The first time a Topgun graduate shot down a MiG.
On Mar. 28, 1970, an F-4J Phantom II (BuNo 155875) belonging to VF-142 off the USS Constellation (CVA 64) aircraft carrier shot down a North Vietnamese MiG-21 from Kien Ann airfield during an aerial engagement.
The U.S. Navy fighter, radio callsign “Dakota 201”, was piloted by LT Jerome Eugene Beaulier and LT Stephen John Barkley. Beaulier had attended the Navy Fighter Weapons School’s first Topgun course, run by VF-121 instructors (VF-121 was the West Coast RAG – Replacement Air Group). The NVN Fishbed, piloted by Nguyen Van Truang, aged 28, was shot down using an AIM-9D Sidewinder.
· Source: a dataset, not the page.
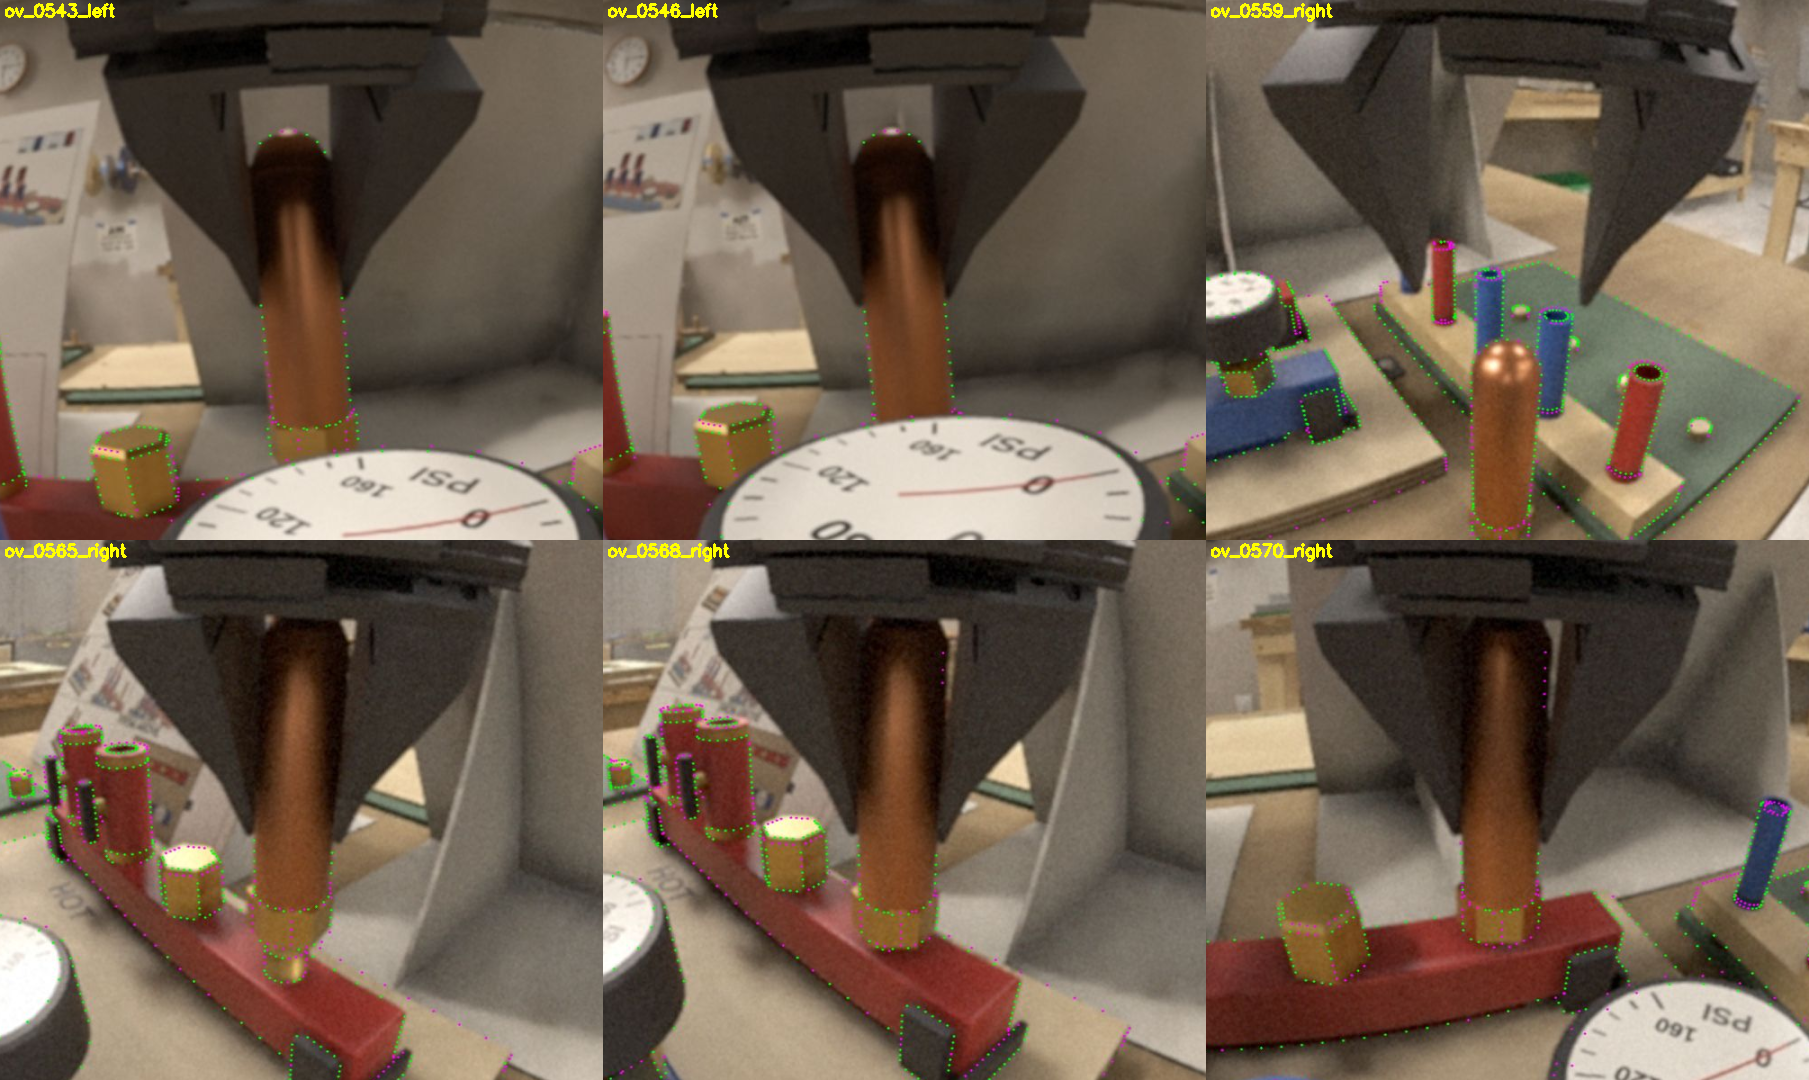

The pilot was killed.
This was the first Navy kill since 1968 and the first from a pilot graduated at the famed “Topgun” school.
According to the National Naval Aviation Museum, the next time Phantom crews engaged MiGs over Vietnam in 1972, it marked the beginning of an intense period of combat in which Navy and Marine Corps F-4 crews shot down 26 enemy airplanes in less than 12 months.
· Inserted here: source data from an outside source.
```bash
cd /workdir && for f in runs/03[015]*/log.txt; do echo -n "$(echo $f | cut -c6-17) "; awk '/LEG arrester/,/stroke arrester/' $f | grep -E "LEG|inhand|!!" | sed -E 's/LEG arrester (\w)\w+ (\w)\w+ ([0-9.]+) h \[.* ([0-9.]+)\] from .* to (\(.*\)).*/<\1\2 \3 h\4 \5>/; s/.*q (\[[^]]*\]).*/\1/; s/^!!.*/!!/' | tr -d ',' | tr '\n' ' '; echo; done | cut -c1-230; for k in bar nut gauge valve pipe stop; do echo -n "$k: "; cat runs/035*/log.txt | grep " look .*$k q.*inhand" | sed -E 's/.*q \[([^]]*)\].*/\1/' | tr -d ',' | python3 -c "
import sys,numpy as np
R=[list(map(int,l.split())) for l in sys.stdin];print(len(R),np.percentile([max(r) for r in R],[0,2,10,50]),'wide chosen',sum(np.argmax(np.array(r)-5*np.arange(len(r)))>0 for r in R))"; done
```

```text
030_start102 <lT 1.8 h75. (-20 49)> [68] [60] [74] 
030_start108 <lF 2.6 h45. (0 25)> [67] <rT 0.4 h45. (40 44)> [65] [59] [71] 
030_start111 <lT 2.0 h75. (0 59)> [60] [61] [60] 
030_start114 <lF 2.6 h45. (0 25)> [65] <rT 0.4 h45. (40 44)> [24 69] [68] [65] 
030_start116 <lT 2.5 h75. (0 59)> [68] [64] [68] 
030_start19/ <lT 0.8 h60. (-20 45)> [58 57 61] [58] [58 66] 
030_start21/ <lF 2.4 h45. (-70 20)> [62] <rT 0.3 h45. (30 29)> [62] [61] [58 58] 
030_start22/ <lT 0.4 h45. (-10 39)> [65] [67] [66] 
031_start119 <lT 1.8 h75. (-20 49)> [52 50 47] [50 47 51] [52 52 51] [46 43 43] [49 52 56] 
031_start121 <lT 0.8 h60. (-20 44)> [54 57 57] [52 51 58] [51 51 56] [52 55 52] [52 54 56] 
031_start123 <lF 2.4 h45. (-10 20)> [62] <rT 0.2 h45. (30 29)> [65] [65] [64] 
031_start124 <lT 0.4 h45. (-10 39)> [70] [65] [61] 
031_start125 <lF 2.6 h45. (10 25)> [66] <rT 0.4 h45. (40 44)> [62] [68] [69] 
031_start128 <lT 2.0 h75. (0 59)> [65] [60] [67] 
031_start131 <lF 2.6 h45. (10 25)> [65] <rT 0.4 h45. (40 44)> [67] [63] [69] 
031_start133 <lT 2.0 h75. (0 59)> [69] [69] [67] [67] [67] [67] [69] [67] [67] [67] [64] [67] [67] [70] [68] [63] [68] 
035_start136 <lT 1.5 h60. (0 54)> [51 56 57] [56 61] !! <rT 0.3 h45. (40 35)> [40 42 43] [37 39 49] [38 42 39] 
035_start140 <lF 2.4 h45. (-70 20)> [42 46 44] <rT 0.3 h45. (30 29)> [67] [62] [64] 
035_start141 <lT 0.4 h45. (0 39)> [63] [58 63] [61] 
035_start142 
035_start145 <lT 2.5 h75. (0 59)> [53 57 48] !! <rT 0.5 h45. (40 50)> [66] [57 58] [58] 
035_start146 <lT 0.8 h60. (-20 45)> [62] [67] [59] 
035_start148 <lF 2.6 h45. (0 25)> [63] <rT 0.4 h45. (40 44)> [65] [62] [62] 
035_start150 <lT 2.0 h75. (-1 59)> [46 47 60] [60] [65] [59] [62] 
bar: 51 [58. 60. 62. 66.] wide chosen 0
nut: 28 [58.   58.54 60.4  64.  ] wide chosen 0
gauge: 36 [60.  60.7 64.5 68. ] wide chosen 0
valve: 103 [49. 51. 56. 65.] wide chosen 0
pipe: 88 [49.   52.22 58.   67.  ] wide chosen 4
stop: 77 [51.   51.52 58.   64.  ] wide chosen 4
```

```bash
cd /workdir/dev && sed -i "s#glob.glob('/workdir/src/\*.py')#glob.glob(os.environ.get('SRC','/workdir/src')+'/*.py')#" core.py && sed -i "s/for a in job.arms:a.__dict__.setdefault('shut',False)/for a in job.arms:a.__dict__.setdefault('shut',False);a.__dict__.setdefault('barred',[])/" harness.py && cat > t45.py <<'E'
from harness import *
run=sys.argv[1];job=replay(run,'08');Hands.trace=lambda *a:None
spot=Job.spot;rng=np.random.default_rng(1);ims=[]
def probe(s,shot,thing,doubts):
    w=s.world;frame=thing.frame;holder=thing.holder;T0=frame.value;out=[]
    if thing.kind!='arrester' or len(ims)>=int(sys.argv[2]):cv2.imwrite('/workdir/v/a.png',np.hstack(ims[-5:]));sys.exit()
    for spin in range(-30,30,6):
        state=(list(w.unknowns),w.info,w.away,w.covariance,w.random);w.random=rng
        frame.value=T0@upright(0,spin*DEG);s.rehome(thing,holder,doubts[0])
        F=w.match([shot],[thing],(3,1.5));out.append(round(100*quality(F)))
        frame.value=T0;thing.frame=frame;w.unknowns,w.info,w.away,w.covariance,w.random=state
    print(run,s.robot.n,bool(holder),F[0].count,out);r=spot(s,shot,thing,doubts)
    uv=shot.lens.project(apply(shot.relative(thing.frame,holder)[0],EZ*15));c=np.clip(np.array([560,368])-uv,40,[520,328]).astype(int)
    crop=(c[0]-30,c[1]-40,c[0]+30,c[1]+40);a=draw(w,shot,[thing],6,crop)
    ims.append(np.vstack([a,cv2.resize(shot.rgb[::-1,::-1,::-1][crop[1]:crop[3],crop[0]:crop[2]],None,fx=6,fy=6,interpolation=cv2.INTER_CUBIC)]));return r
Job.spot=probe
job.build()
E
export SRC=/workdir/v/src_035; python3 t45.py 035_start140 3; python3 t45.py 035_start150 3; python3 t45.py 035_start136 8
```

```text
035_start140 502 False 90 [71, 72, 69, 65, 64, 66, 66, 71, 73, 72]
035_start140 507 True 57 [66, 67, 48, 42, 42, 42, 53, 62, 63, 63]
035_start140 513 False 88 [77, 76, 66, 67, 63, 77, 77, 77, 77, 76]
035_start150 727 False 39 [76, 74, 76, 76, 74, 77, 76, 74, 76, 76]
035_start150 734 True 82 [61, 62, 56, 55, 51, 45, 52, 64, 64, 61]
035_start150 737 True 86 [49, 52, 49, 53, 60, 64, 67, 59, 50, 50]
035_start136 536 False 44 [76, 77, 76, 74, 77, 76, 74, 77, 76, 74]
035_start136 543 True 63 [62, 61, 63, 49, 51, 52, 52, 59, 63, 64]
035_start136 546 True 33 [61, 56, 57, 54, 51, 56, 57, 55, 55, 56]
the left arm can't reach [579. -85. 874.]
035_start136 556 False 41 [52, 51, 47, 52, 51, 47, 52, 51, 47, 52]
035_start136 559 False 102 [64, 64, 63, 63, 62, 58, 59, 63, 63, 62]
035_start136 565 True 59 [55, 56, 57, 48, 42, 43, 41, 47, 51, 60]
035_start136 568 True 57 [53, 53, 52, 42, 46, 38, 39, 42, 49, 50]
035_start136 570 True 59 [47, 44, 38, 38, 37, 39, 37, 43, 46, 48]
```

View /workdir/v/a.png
As explained in “U.S. Navy F-4 Phantom II MiG Killers 1965-70” by Brad Elward and Peter Davies, the F-4J BuNo 155875/NJ-201 served with VF-142 until it was destroyed, following an in-flight fire on Apr. 26, 1973: according to records, it had logged 1,540 Flight Hours, most of those in combat, and had nearly completed its third WestPac cruise (first one aboard USS Constellation in 1970; second and third one with USS Enterprise in 1971-1972 and 1973 until it was lost).